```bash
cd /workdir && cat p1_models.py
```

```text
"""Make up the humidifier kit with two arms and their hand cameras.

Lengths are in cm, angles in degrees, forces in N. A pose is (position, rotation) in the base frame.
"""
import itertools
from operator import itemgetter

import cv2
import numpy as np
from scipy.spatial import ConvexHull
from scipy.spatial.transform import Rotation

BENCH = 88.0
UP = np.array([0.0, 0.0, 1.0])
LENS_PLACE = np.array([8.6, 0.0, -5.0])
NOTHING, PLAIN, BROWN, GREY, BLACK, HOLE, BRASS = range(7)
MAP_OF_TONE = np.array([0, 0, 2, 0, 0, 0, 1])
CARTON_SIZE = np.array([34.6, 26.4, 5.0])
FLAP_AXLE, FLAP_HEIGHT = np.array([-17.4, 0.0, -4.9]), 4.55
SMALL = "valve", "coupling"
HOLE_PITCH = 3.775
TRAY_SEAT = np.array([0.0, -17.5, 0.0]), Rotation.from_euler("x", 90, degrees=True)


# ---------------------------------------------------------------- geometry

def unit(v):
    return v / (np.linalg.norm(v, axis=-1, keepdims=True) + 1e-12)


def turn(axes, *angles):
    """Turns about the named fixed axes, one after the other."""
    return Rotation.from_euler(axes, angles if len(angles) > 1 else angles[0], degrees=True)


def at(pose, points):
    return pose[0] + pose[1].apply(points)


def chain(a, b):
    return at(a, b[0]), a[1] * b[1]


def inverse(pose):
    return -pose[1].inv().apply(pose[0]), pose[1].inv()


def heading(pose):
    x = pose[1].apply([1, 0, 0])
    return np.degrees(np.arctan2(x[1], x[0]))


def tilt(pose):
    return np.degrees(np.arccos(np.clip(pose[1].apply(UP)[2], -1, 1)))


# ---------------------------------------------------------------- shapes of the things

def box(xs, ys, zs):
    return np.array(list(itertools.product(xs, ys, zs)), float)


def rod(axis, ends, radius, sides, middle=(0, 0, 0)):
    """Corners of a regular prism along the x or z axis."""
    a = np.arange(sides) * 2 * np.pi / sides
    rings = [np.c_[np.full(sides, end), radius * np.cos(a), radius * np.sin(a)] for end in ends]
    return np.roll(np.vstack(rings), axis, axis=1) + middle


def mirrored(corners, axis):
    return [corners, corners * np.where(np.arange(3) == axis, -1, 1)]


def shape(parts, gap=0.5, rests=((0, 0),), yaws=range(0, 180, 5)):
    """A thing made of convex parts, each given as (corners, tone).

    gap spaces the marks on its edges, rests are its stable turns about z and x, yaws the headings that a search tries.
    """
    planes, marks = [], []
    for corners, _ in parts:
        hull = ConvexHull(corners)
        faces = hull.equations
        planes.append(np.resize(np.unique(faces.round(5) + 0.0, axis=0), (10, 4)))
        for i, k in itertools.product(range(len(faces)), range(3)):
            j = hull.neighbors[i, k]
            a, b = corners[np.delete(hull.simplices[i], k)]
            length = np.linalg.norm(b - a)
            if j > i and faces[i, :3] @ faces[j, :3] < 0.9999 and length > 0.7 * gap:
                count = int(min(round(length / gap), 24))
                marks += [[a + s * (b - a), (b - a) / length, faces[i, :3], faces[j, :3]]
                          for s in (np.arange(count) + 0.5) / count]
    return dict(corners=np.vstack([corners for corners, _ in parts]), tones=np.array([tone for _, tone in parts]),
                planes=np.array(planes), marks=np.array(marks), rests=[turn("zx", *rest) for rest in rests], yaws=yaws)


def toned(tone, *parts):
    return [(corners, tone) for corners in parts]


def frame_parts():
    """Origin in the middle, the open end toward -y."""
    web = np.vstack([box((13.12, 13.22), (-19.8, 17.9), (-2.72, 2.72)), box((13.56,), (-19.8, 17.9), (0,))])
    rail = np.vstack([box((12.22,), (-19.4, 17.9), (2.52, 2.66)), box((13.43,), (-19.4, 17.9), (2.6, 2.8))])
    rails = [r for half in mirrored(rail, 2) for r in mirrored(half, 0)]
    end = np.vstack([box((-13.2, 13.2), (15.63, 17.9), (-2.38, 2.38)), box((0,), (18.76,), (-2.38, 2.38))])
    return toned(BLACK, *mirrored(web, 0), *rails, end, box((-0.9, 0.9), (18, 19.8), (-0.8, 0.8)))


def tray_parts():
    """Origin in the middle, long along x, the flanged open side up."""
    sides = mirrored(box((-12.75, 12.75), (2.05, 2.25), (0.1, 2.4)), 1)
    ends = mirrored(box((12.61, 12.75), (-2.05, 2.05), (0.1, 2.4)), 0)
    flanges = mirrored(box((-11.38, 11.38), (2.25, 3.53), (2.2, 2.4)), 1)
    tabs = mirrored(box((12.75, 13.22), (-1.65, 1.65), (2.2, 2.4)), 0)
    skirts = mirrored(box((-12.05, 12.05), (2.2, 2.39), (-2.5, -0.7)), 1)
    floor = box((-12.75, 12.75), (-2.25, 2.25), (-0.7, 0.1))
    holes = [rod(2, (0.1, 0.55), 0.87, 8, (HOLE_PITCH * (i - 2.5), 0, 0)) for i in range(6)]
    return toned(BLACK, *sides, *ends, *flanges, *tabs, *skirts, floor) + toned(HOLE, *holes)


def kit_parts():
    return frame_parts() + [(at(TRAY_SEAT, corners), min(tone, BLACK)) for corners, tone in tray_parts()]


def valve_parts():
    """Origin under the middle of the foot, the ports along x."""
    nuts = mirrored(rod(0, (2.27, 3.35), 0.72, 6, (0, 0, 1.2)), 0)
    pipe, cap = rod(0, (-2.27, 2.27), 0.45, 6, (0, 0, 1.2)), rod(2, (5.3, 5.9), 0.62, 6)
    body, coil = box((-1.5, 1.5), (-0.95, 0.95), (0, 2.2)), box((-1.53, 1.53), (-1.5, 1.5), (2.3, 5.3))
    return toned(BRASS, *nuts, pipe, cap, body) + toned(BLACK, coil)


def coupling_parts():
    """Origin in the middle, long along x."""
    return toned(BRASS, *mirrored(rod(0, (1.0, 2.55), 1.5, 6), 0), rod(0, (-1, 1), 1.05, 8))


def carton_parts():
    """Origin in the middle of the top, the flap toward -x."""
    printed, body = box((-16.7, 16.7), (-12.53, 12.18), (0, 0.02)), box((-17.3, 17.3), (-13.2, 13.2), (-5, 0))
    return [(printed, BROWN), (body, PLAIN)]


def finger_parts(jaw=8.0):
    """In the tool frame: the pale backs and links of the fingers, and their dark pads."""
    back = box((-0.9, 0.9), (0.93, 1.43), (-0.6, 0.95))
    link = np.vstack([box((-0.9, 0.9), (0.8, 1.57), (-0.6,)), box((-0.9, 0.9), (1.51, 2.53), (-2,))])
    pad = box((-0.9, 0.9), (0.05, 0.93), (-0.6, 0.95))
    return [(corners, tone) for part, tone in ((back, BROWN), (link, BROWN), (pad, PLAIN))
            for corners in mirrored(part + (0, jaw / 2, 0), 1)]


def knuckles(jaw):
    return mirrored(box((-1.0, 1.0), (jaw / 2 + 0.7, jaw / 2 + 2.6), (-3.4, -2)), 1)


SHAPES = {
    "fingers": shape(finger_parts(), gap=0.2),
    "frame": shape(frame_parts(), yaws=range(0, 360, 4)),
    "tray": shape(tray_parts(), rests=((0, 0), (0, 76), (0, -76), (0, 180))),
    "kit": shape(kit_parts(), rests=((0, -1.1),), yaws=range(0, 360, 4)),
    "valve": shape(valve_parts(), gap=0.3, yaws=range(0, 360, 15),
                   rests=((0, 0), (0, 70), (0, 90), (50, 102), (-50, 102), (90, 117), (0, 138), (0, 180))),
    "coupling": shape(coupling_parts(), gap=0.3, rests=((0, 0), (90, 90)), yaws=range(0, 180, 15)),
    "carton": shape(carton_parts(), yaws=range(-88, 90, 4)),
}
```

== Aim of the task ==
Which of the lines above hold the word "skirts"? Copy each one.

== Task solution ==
    skirts = mirrored(box((-12.05, 12.05), (2.2, 2.39), (-2.5, -0.7)), 1)
    return toned(BLACK, *sides, *ends, *flanges, *tabs, *skirts, floor) + toned(HOLE, *holes)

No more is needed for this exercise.